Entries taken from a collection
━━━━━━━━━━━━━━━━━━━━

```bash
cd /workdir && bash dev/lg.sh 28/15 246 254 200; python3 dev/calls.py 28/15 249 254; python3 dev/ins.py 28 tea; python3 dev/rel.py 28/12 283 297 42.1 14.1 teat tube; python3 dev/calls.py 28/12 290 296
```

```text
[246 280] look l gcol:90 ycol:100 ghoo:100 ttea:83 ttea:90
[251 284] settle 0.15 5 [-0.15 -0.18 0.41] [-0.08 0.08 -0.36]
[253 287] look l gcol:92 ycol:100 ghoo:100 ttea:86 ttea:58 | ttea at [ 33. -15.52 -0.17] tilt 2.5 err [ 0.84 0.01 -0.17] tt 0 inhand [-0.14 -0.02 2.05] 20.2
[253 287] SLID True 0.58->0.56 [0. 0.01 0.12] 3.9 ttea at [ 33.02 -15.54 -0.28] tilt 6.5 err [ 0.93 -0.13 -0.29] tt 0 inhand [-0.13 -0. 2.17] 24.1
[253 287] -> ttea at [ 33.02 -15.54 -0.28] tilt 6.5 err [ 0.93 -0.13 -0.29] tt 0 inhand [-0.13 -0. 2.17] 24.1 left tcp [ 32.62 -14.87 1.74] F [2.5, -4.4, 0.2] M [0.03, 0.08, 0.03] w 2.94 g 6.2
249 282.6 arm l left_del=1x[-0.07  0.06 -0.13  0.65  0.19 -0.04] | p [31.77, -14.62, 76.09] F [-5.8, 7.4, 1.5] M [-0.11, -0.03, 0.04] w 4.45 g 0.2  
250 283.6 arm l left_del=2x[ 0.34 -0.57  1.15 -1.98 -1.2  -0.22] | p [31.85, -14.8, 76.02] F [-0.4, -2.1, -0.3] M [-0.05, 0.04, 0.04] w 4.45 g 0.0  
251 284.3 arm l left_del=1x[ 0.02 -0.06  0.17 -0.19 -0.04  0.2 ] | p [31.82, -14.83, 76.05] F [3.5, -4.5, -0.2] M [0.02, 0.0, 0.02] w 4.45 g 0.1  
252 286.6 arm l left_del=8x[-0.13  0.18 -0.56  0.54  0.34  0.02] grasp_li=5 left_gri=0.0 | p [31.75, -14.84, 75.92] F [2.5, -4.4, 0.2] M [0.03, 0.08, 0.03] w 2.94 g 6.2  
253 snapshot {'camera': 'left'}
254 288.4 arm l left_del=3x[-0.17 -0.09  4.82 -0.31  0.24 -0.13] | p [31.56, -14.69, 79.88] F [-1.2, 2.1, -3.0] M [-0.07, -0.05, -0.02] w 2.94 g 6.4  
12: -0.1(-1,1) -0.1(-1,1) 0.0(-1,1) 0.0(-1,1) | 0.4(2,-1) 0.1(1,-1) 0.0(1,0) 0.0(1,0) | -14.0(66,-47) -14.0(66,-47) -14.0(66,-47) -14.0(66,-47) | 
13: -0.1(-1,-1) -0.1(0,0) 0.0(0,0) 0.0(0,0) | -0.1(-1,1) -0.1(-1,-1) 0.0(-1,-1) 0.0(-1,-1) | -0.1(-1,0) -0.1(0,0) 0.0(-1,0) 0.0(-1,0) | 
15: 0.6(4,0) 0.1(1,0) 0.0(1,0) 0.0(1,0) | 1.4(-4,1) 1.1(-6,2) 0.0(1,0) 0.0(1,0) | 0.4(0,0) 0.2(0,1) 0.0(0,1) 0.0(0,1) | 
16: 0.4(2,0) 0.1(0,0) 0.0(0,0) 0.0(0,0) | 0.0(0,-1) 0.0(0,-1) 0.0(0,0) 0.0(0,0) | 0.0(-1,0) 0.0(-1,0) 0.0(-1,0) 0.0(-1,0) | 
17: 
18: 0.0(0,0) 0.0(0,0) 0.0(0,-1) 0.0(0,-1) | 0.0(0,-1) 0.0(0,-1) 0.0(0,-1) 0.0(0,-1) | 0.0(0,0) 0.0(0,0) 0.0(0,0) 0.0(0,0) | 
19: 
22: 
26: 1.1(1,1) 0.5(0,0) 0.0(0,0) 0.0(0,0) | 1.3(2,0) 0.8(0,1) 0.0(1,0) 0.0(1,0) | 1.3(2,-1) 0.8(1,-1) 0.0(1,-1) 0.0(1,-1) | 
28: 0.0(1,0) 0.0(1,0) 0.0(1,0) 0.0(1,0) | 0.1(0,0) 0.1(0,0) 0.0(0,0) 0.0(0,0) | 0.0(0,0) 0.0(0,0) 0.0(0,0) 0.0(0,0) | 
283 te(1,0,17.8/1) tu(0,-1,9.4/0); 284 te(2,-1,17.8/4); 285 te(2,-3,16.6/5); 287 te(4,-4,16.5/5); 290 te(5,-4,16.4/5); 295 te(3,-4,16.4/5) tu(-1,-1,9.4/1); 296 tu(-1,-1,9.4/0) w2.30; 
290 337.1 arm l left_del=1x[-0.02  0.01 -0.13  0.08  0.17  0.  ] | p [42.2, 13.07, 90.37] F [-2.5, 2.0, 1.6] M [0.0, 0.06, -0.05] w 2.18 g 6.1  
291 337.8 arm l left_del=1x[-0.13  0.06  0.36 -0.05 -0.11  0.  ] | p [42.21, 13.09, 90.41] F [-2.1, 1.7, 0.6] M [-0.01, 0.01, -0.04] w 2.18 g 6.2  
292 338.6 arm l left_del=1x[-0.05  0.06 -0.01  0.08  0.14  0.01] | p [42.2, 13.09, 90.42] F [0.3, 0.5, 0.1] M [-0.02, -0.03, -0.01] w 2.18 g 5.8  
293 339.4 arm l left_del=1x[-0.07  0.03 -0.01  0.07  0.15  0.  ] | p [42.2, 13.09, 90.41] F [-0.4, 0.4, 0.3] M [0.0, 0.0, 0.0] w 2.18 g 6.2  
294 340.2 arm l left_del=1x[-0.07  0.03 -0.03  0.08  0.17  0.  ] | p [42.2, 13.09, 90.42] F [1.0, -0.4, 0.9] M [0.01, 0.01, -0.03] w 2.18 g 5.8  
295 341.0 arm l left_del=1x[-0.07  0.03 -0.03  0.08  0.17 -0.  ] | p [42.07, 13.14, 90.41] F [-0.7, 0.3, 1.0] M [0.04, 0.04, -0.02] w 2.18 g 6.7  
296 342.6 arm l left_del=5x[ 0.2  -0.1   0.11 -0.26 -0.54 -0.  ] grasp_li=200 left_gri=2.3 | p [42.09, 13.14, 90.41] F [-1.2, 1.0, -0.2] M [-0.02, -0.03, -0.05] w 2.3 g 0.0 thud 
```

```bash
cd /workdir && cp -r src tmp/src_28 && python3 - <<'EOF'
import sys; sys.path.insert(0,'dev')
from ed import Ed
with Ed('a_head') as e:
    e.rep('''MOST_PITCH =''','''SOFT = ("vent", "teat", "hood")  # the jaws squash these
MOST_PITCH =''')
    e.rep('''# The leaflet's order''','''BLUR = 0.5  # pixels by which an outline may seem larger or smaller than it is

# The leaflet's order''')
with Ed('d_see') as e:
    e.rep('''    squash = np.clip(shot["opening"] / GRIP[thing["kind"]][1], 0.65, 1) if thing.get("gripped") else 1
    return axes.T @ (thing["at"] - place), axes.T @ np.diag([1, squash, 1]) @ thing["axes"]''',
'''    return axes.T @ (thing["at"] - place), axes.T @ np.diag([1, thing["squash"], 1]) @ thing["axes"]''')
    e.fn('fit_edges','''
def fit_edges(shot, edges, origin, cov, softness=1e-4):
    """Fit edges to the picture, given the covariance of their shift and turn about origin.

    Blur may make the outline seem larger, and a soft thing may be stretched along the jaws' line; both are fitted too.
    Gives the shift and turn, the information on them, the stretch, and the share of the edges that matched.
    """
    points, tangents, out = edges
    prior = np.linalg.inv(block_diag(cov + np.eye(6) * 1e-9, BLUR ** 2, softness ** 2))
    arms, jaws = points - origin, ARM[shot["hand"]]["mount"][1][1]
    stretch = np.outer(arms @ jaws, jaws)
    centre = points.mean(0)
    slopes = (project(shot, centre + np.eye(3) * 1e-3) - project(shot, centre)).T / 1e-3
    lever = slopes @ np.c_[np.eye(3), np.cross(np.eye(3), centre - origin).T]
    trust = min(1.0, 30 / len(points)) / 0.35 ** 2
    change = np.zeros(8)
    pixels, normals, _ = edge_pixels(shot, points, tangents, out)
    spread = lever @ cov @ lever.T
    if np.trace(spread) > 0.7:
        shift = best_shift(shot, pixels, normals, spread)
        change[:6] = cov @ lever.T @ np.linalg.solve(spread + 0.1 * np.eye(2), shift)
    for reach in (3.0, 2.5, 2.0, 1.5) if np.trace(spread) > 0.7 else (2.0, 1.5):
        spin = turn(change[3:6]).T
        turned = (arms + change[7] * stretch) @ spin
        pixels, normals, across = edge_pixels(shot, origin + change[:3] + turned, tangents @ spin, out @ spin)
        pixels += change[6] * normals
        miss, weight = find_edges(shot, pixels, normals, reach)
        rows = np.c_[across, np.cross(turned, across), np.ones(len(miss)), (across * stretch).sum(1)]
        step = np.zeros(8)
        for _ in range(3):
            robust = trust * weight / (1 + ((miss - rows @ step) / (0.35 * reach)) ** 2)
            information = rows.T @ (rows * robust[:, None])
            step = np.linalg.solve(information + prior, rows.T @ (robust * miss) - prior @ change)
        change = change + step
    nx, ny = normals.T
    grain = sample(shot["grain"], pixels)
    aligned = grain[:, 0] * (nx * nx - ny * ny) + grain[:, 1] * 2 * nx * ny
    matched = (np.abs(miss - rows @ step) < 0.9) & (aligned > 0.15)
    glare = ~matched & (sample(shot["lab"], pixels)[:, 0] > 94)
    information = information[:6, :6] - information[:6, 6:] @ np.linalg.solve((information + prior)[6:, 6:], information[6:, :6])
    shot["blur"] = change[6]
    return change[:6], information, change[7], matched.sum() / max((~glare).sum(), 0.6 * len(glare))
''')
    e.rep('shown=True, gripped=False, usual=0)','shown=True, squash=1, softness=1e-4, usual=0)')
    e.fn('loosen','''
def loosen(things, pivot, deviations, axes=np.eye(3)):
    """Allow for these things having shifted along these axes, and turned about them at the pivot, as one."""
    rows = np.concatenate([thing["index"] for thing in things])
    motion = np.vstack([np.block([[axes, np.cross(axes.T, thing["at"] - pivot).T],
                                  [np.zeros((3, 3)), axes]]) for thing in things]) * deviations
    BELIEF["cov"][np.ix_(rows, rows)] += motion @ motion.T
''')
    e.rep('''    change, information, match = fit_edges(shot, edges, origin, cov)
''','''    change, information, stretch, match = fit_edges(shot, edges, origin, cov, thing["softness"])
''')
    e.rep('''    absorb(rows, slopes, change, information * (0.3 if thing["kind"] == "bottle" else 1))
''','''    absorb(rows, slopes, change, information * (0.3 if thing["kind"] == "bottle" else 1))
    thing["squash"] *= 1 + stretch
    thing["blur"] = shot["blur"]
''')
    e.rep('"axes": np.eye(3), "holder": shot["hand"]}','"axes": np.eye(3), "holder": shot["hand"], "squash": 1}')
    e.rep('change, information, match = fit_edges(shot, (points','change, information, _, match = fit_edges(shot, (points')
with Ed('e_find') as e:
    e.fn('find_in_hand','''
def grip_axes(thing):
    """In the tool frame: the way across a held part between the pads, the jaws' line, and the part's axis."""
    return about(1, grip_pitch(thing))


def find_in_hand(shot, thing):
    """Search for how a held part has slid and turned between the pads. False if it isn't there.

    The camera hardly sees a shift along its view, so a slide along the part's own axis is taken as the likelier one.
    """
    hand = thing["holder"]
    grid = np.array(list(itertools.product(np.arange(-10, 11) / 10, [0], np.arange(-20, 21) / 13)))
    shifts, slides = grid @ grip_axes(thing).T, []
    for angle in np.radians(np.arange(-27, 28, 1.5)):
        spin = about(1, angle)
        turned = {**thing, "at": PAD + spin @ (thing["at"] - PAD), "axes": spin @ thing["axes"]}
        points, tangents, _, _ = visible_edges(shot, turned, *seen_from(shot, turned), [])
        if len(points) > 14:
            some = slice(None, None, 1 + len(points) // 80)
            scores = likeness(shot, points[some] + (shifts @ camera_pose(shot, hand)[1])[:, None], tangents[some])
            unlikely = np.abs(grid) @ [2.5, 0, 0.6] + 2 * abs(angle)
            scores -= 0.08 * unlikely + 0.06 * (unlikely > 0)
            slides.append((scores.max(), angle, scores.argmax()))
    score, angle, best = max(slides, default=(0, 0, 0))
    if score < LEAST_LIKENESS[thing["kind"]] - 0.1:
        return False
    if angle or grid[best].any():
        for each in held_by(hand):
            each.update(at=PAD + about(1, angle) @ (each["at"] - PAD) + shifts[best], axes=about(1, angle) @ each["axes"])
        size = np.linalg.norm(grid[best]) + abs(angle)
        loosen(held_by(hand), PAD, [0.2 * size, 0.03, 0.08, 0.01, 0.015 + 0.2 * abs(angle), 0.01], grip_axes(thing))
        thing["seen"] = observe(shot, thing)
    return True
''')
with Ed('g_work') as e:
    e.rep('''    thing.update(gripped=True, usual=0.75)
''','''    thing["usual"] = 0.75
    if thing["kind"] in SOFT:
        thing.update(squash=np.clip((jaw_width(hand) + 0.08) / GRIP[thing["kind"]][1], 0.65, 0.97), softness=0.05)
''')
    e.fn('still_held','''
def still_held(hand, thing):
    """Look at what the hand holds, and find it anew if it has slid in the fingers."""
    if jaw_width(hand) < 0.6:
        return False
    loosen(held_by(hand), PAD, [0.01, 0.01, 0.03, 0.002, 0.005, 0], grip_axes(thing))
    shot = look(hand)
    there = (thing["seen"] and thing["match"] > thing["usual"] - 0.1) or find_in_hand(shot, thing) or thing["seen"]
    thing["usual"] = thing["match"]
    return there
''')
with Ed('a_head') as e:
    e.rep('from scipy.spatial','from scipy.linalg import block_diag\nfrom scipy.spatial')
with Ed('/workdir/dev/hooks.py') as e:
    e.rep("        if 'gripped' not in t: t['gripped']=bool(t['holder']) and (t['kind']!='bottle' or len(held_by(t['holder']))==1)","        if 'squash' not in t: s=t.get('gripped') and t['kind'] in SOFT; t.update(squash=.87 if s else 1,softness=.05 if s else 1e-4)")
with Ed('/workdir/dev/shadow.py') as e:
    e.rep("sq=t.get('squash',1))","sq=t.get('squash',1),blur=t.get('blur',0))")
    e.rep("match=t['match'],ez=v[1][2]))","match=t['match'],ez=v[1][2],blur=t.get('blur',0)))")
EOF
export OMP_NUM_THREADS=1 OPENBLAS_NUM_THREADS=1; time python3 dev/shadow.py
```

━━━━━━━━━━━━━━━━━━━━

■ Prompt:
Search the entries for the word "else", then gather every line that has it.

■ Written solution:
    e.rep('''    squash = np.clip(shot["opening"] / GRIP[thing["kind"]][1], 0.65, 1) if thing.get("gripped") else 1
    for reach in (3.0, 2.5, 2.0, 1.5) if np.trace(spread) > 0.7 else (2.0, 1.5):
    e.rep('''    absorb(rows, slopes, change, information * (0.3 if thing["kind"] == "bottle" else 1))
''','''    absorb(rows, slopes, change, information * (0.3 if thing["kind"] == "bottle" else 1))
    e.rep("        if 'gripped' not in t: t['gripped']=bool(t['holder']) and (t['kind']!='bottle' or len(held_by(t['holder']))==1)","        if 'squash' not in t: s=t.get('gripped') and t['kind'] in SOFT; t.update(squash=.87 if s else 1,softness=.05 if s else 1e-4)")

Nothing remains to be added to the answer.